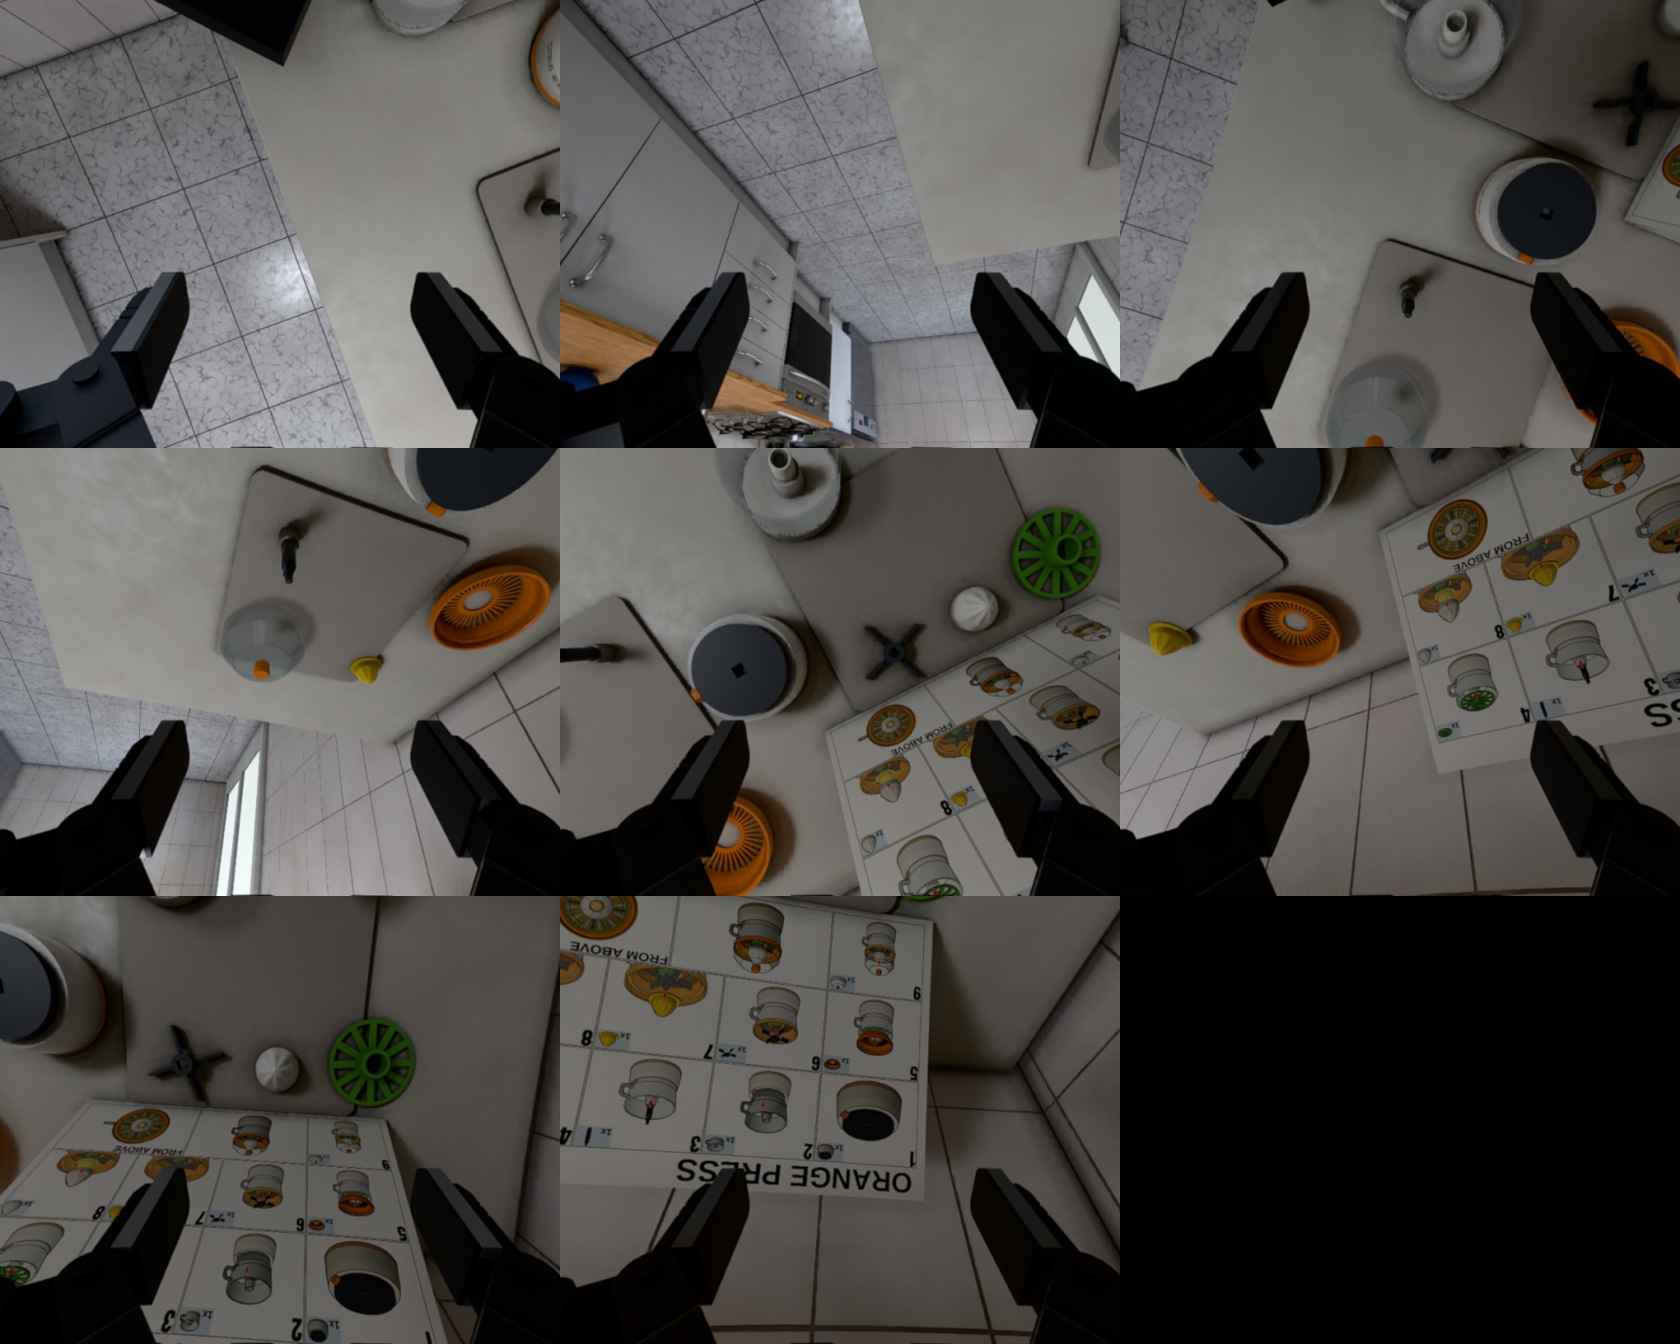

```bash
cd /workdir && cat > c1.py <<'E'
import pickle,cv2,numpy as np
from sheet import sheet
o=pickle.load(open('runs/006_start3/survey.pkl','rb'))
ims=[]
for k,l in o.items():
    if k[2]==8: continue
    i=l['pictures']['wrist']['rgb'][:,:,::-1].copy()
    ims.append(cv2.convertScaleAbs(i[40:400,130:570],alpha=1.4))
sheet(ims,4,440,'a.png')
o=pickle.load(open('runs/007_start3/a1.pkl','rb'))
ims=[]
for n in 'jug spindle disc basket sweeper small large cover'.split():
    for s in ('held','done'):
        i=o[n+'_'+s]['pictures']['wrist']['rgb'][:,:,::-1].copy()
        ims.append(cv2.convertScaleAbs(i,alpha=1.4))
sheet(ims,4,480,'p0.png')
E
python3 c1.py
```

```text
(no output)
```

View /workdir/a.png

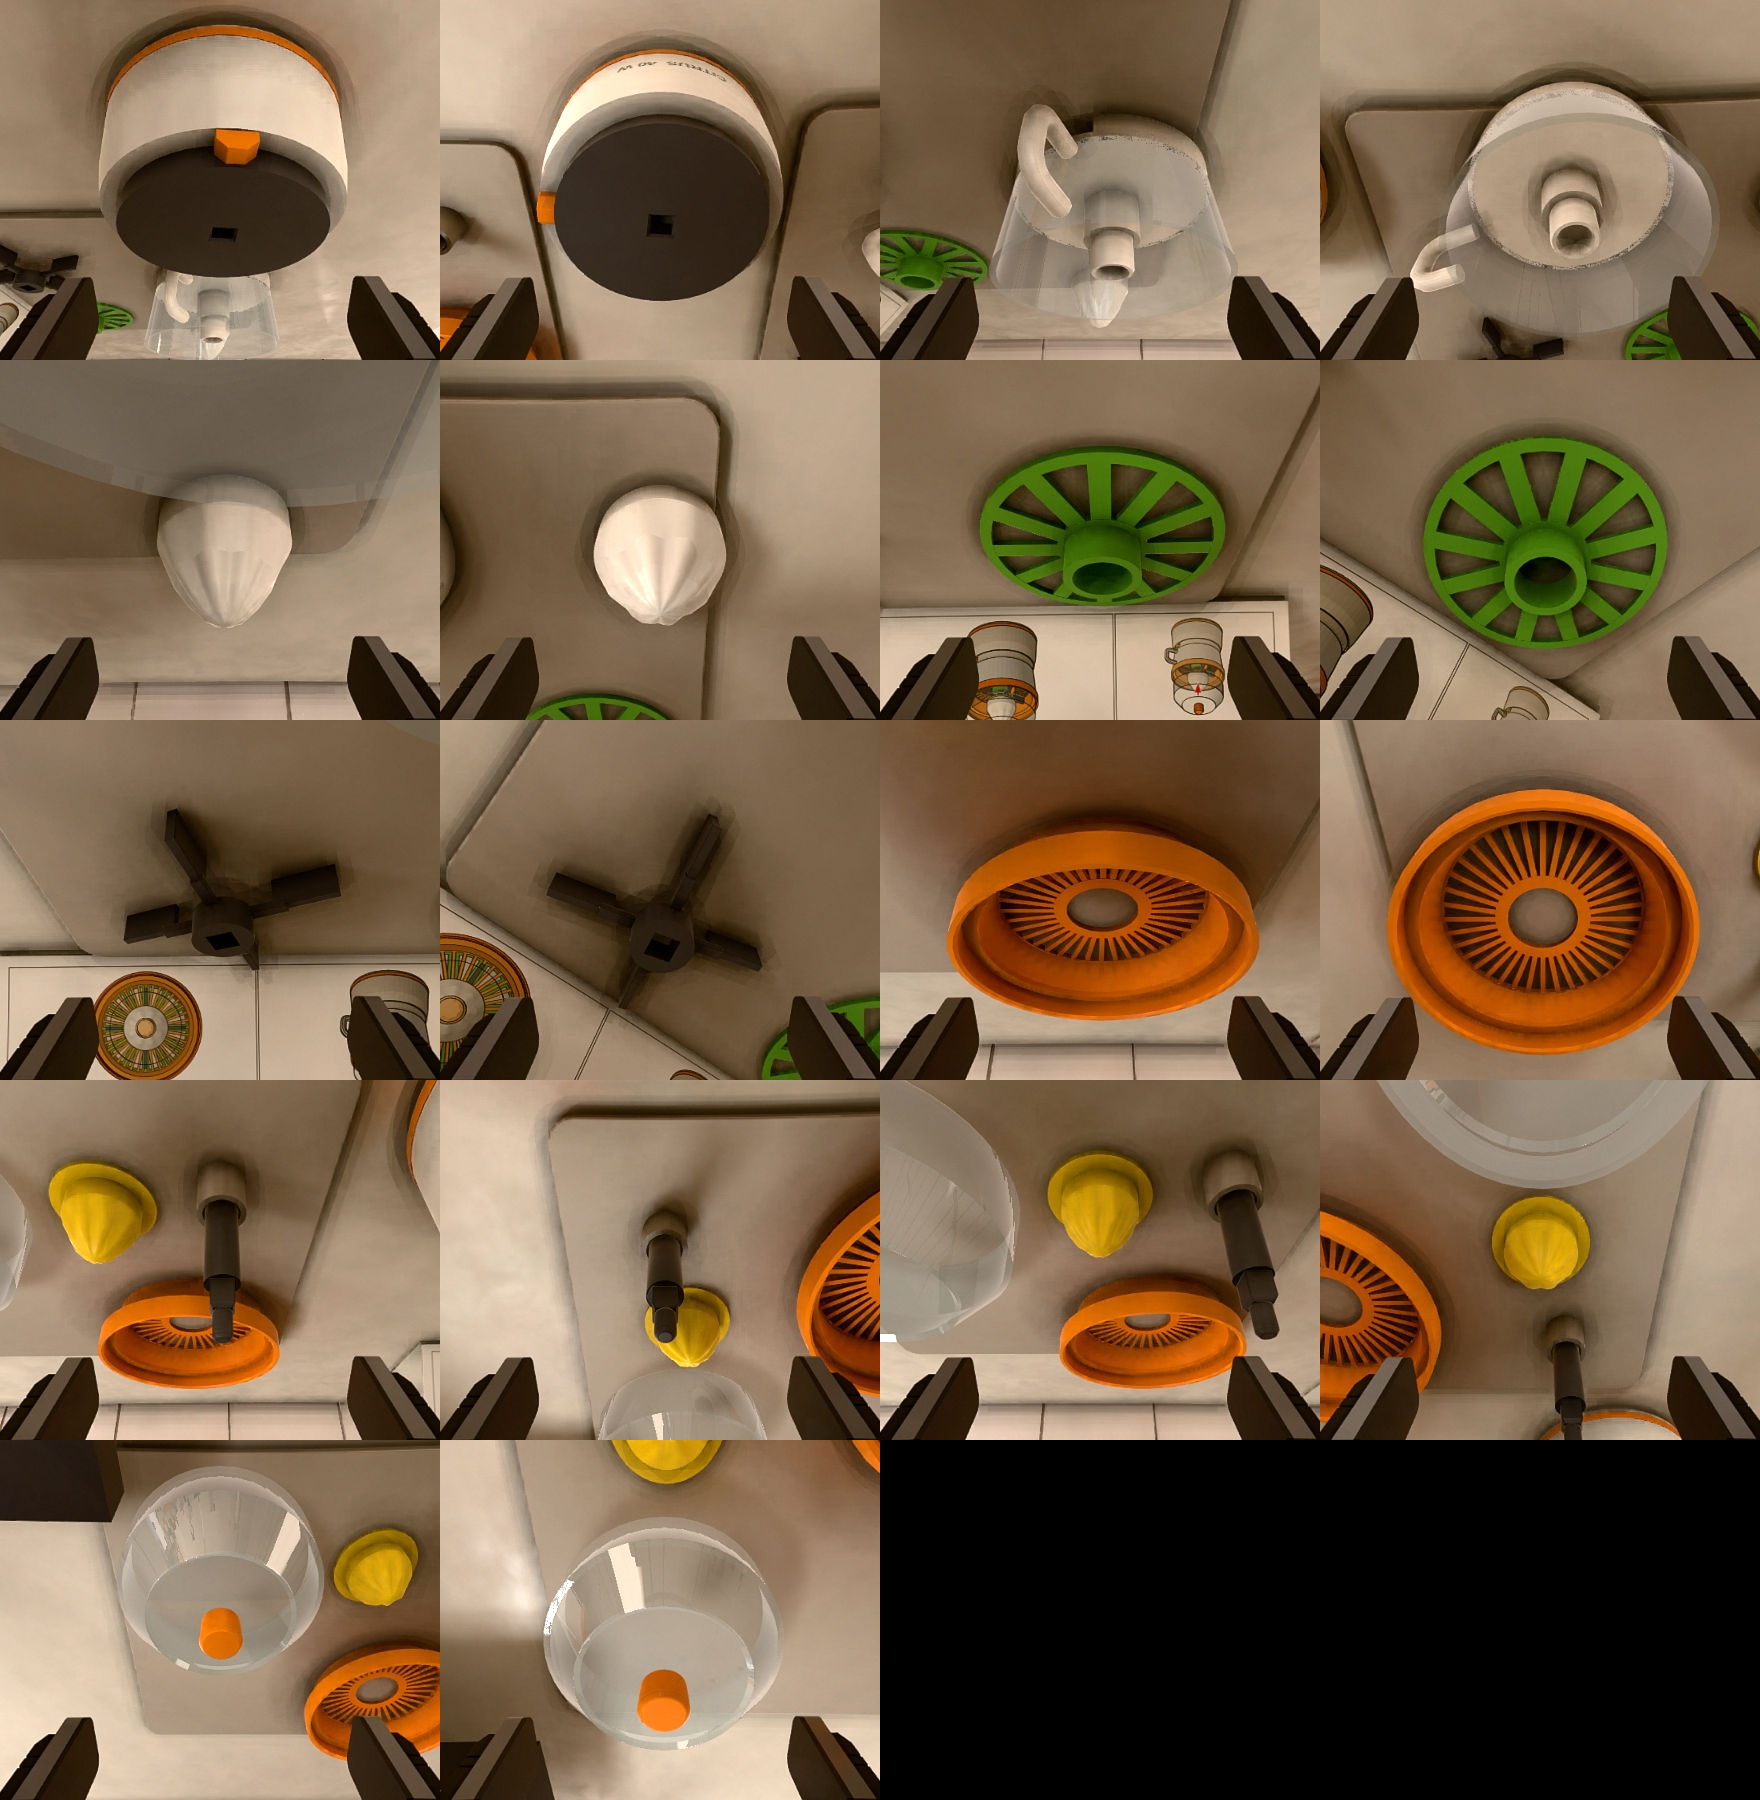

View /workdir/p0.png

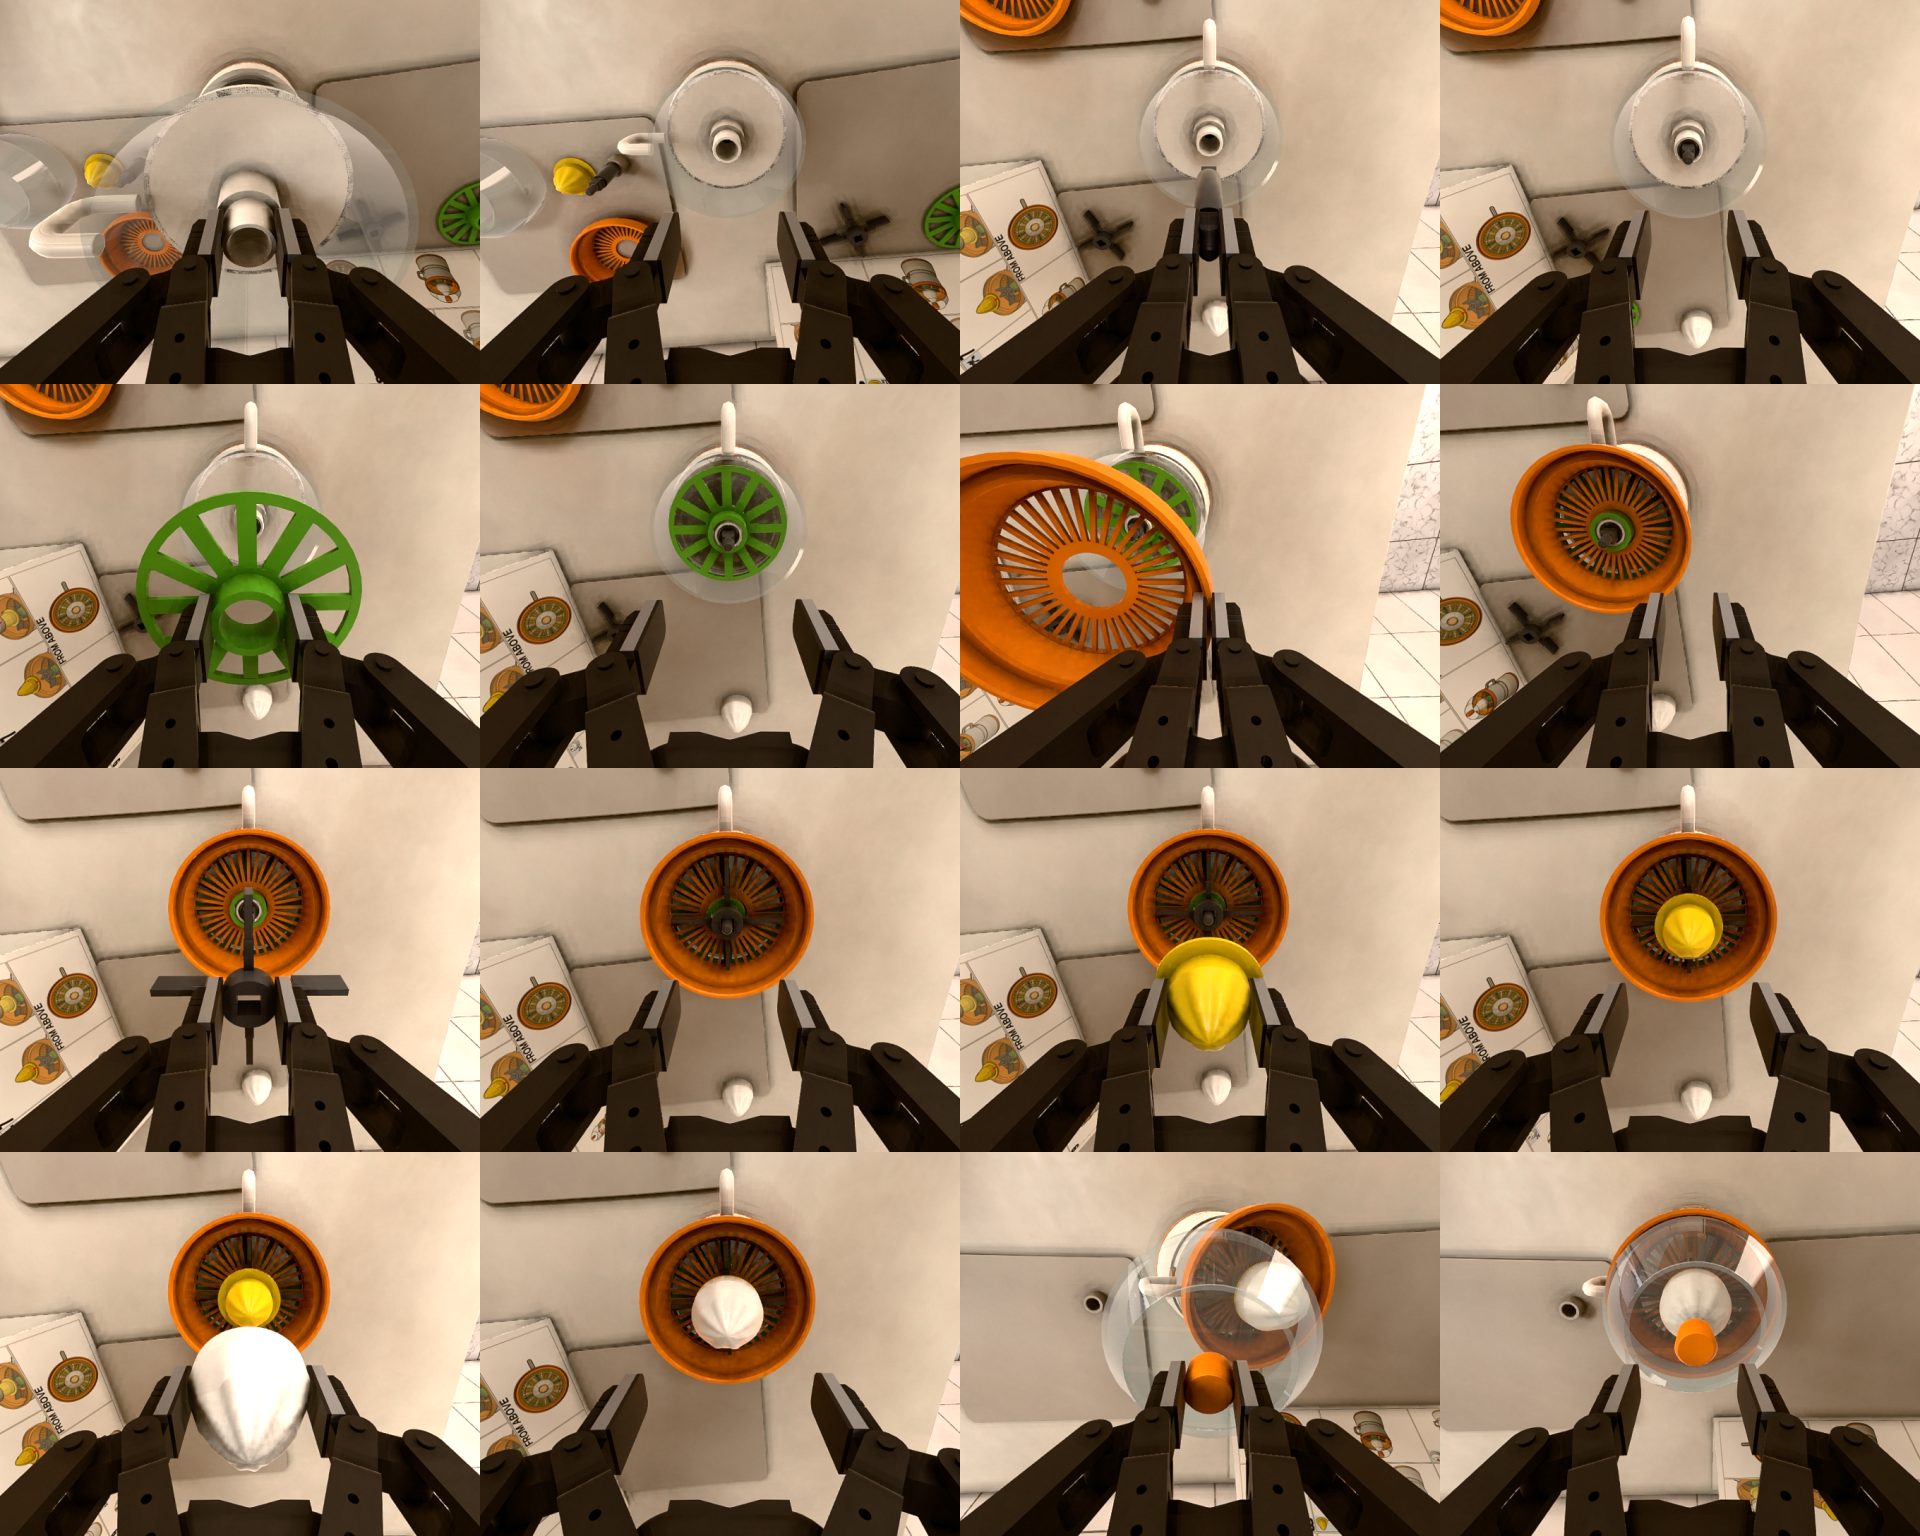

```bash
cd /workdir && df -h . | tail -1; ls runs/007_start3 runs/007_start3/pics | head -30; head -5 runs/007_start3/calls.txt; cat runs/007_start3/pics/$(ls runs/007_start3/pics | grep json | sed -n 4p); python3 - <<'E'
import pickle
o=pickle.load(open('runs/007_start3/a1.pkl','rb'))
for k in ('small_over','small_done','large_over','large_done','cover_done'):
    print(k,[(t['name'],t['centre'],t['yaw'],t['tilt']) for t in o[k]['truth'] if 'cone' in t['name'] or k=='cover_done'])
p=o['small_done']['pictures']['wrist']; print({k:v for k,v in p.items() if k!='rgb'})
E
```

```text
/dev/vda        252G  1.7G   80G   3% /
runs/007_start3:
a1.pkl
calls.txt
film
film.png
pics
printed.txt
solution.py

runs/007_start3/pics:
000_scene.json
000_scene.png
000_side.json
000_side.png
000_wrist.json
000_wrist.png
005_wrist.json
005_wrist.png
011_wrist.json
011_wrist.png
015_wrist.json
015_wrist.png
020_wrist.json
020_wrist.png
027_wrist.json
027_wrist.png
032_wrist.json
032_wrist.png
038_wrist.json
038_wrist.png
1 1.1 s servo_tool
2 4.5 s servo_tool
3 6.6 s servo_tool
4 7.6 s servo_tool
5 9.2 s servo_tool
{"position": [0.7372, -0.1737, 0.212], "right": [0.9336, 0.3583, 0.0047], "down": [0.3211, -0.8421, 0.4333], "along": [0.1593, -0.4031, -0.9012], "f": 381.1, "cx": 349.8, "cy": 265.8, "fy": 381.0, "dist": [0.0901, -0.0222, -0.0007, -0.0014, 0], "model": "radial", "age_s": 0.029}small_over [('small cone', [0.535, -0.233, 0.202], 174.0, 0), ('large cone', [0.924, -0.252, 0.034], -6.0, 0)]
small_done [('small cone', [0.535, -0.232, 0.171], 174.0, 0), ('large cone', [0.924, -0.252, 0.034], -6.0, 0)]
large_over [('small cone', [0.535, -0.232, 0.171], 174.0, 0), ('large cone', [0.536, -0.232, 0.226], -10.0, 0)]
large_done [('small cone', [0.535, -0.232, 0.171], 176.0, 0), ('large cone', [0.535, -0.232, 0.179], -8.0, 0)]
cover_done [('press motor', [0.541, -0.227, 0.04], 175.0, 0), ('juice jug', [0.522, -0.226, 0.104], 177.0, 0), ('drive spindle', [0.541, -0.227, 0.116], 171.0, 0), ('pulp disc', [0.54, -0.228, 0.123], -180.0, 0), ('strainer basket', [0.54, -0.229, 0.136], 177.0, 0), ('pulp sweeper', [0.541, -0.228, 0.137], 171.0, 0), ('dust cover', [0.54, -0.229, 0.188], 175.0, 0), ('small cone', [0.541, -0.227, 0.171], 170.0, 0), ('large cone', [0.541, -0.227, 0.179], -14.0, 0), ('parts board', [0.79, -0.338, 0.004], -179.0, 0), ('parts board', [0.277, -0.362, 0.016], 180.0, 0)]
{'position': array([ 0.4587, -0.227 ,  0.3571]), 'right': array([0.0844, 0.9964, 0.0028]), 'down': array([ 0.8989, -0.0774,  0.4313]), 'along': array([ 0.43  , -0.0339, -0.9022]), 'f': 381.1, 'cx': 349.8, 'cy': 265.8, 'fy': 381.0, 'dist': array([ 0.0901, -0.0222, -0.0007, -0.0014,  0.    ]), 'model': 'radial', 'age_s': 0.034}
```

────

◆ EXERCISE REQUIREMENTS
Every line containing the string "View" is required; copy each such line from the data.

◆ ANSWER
View /workdir/a.png
View /workdir/p0.png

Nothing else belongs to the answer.